Am Straßenrand Geldwechsler, die ihre Geldscheine in dicken Bündeln vor sich aufgeschichtet hatten und schrien: »Changez! Changez! Wechseln Sie, wechseln Sie!«
Wir mussten einen Umweg machen, weil der Boulevard wegen einer Großdemonstration gesperrt war. Wir hatten die Fensterscheiben heruntergelassen und Lärm drang ins Auto.
Ein unsägliches Gewirr aus Hupen, Wispern, Palavern und Schreien. Getuschelte Putschgerüchte, gezischte Ängste über Hexereien, beklagte Tote, lautstarke Diskussionen über die korrupten Politiker und Fußballer, die versagt hatten, Gefeilsche um Zigaretten, Badelatschen und Erdnüsse und die Klänge von Kwassa-Kwassa und N’dombolo, einer Art kongolesischer Rumba. Ein Mischmasch aus französischen Wortfetzen, Lingala, Kikongo, dem Gackern von Hühnern, die überall am Straßenrand herumliefen, Kindergeschrei und dem Hämmern der Handwerker.

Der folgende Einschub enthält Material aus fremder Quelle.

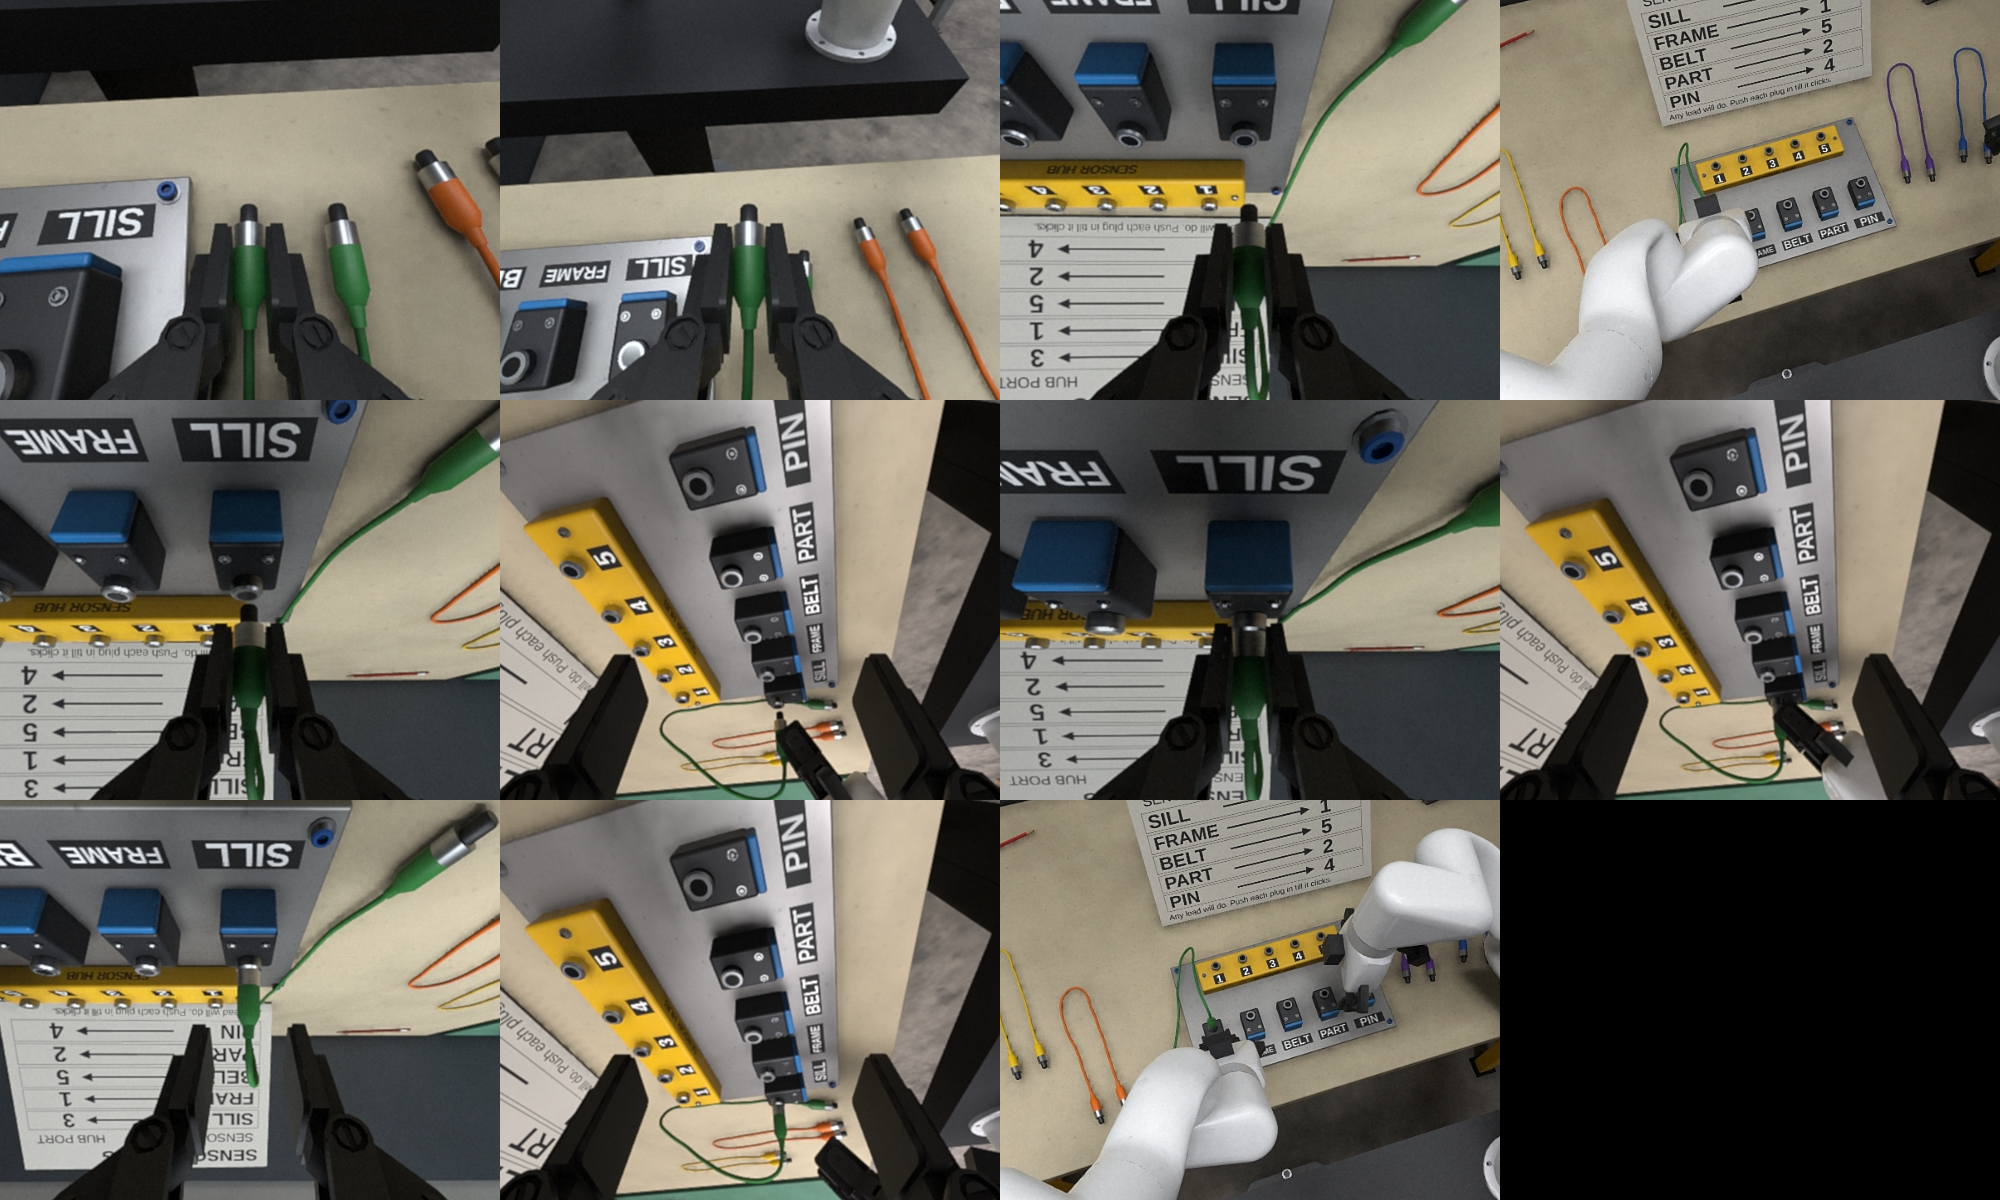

»Eau pure, eau pure! Sauberes Wasser!«, rief ein Wasserverkäufer und hielt mir durch das offene Autofenster eine kleine Plastiktüte mit eingeschweißtem, aber garantiert nicht sauberem Wasser vor die Nase. Der Wasserverkäufer war nicht älter als ich. Ich wollte sein Wasser nicht, griff aber in meine Hosentasche und streckte ihm einen Kaugummi hin. Er verharrte einen Augenblick ungläubig, grinste kurz, dann grapschte er danach und rannte davon, als wäre der Teufel höchstpersönlich hinter ihm her. Grandpère hatte es gesehen, sagte aber nichts und lächelte. Niemand sonst aus der Familie hätte gelächelt. Doch. Amali. Aber sonst niemand. Chacun pour soi. Jeder für sich. Das war nun mal das Motto hier.